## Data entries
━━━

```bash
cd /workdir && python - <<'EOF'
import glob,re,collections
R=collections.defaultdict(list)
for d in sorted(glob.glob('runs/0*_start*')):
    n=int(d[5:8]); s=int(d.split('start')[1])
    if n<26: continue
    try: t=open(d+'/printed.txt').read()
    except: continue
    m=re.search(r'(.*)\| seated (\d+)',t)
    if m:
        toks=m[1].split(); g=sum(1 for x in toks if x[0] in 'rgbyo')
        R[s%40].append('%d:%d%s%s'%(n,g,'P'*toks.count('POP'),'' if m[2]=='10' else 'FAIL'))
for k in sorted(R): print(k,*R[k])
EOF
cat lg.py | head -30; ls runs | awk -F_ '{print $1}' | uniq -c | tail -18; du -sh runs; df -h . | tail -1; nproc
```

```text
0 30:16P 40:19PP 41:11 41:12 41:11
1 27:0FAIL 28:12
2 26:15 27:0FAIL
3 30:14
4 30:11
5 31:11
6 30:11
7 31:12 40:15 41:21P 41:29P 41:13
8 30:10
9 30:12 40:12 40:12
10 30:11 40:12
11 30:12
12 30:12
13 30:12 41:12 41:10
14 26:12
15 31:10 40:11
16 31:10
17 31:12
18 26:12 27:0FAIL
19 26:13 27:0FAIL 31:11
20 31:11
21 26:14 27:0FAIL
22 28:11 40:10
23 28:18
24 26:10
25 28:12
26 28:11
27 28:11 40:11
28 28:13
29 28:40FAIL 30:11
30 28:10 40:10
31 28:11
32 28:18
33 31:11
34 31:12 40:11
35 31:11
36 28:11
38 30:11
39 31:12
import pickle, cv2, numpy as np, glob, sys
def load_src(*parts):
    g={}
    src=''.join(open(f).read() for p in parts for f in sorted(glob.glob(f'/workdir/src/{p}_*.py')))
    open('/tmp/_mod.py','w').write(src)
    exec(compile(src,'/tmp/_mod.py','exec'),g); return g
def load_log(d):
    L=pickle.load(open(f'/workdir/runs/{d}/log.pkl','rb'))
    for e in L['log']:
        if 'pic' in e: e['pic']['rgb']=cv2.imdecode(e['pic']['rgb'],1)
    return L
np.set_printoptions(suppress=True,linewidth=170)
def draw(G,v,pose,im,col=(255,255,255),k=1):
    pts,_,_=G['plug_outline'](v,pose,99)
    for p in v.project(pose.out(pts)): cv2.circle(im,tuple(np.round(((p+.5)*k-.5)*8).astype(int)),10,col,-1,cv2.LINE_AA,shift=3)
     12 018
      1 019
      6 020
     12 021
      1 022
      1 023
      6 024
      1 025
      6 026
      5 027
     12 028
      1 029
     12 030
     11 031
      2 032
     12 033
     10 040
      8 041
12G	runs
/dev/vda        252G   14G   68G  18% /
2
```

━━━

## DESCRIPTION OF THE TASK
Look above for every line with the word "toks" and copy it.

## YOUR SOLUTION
        toks=m[1].split(); g=sum(1 for x in toks if x[0] in 'rgbyo')
        R[s%40].append('%d:%d%s%s'%(n,g,'P'*toks.count('POP'),'' if m[2]=='10' else 'FAIL'))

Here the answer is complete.